Tak terasa waktu pulang sekolah pun tiba. Bagai angin segar kala panas terik di tengah gurun Sahara. Membuat para kaum rebahan segera berlomba-lomba untuk terlebih dulu sampai ke peraduan guna segera mengistirahatkan badan dan otak yang seharian ini sudah di paksa untuk bekerja keras.
Tak terkecuali tiga gadis yang baru saja keluar dari kelas mereka sambil berjalan beriringan di tengah koridor kelas. Siapa lagi jika bukan Ratih, Sani dan Zizi.

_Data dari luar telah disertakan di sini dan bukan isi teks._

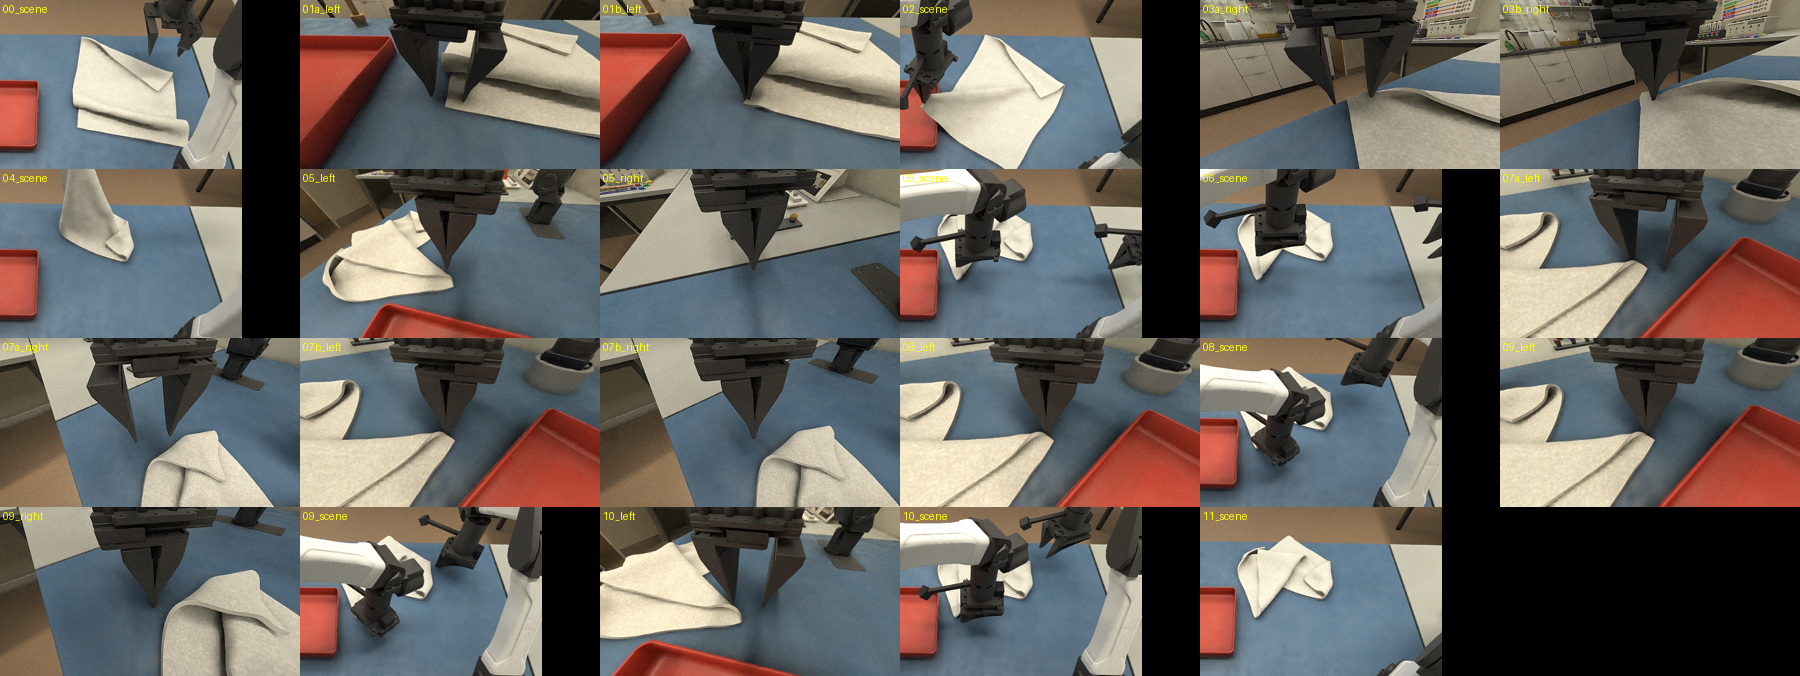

"Lo, pulang sama siapa?" Sani bertanya sambil menolehkan kepalanya ke arah Zizi.
"Sama Niko kayaknya, soalnya tadi pagi dia yang jemput. Motor gue kan masih di bengkel, kenapa? Mau bareng?" Tawar Zizi.
"Enggak, deh. Gue nggak mau jadi obat nyamuk orang yang lagi PDKT." ucap Sani.
"Apaan dah? Lo kaya sama siapa aja deh, San! Udahlah, ikut aja. Lagian kan rumah kita juga searah," ucap Zizi.
"Kalo perlu Ratih sekalian. Mau kan, Tih?" tanya Zizi tiba-tiba sambil menolehkan kepalanya ke arah Ratih.
"Eh, nggak usah, gue naik angkot aja. Lo aja sama Sani yang pulang bareng," tolak Ratih halus.
Bersamaan dengan itu mereka telah sampai di Parkiran sekolah, dan terlihat Niko telah menunggu Zizi di samping mobilnya sambil melambaikan tangan ke arah Zizi. Dan tanpa bisa di tolak, Zizi menyeret kedua temannya untuk menghampiri Niko. Setelah berada di depan Niko, Zizi pun meminta tolong pada Niko untuk mengantarkan kedua temannya. Karena kebetulan rumah mereka satu arah dengan rumah Zizi.
"Nik, kalo anterin Sani sama Ratih dulu gak papa kan? Rumahnya searah kok, sama rumah gue," ucap Zizi pada Niko.
"Oh, nggak papa dong. Biar rame juga, sekalian aja," jawab Niko.
"Nggak usah deh Nik, gue sama Ratih naik angkot aja. Nggak enak ngerepotin," ucap Sani tak enak pada Niko. Bukan apa-apa, sebenarnya yang membuat Sani dan Ratih menolak ajakan Zizi dan Niko selain merepotkan Niko, mereka nggak mau jadi pengganggu antara dua orang yang lagi protes PDKT itu.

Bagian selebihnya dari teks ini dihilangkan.